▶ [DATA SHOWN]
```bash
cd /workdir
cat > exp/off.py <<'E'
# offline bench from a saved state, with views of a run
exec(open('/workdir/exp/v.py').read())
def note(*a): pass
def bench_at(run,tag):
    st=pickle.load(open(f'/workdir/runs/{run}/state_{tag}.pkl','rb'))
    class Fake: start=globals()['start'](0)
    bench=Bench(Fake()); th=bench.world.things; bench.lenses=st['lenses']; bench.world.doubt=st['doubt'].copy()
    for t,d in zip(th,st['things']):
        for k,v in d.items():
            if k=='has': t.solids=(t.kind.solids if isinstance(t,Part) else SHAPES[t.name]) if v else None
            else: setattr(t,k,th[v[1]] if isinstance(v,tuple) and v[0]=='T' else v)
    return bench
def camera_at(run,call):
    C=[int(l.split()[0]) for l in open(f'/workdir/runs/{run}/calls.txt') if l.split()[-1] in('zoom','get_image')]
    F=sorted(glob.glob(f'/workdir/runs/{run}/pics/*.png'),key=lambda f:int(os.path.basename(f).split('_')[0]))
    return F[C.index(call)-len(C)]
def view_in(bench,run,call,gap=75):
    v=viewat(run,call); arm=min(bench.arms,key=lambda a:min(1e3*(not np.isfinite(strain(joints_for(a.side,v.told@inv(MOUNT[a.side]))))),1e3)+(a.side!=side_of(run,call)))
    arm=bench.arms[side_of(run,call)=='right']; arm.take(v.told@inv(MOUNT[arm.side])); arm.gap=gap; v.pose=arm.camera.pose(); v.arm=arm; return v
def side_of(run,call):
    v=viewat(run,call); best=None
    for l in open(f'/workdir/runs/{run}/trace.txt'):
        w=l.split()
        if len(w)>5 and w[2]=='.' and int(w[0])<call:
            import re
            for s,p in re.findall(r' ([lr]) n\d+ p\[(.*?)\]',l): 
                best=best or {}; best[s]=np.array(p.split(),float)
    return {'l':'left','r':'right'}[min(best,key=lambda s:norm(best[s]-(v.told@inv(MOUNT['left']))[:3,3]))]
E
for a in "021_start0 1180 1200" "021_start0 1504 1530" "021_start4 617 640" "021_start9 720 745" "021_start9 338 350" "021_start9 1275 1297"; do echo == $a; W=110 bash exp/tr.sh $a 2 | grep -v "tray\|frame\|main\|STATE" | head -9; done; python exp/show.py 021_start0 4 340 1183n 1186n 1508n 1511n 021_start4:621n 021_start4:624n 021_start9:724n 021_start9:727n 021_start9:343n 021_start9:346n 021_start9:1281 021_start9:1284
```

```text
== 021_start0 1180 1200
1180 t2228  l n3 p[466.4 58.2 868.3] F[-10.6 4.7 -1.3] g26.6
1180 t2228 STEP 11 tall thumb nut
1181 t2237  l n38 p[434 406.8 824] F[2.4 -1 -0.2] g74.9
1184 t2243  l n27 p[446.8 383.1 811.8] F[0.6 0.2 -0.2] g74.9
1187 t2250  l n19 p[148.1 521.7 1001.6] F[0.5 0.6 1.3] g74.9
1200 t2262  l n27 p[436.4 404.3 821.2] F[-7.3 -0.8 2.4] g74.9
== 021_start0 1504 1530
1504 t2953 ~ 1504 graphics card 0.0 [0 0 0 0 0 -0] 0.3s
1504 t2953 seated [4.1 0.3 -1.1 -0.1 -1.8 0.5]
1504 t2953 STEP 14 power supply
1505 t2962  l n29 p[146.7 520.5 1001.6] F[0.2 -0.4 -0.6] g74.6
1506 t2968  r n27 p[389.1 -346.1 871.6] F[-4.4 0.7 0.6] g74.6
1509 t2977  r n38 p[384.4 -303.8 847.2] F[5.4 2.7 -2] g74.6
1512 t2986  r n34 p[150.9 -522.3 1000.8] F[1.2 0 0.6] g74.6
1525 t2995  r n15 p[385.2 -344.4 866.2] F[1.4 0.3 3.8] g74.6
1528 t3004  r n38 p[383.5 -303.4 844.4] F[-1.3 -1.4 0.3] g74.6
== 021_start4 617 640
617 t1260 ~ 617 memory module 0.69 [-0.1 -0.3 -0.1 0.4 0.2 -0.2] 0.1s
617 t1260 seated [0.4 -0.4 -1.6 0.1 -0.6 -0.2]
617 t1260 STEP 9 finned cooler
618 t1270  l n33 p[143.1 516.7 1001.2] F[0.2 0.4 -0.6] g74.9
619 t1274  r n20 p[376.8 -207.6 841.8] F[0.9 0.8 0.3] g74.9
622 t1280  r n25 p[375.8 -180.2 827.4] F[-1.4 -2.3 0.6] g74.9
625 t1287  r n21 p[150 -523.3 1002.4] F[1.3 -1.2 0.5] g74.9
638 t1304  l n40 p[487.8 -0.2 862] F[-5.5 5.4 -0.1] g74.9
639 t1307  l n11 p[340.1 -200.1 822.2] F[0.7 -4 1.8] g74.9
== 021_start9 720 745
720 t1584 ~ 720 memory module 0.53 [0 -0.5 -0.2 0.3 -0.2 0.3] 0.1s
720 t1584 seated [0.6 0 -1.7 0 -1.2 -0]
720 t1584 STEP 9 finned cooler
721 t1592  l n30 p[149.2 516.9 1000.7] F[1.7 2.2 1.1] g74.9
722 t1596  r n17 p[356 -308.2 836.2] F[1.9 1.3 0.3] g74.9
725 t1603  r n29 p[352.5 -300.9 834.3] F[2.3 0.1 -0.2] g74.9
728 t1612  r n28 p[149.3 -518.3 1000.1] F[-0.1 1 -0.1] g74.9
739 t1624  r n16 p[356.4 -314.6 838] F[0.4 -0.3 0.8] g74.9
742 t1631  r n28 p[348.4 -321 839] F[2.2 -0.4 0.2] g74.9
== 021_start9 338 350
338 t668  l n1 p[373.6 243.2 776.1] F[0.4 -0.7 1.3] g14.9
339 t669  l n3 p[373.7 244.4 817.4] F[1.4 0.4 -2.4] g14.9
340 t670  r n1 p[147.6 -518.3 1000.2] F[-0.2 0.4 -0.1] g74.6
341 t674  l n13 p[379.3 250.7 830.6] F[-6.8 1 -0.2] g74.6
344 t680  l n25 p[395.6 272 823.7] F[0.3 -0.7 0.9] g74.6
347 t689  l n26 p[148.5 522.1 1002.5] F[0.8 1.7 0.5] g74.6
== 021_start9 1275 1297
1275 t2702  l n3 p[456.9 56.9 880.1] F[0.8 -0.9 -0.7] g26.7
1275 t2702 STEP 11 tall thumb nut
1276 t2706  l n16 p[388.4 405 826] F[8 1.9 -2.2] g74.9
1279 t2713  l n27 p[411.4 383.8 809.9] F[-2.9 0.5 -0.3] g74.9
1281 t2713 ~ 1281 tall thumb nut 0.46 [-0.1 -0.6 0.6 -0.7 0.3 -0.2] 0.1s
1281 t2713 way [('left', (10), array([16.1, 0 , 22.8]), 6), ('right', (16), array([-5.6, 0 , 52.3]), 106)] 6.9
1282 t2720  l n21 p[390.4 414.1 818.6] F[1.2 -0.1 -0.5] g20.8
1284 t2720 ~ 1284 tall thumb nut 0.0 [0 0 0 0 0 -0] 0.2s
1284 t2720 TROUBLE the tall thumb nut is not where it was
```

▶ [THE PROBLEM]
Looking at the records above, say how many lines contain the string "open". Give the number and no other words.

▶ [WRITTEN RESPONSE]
4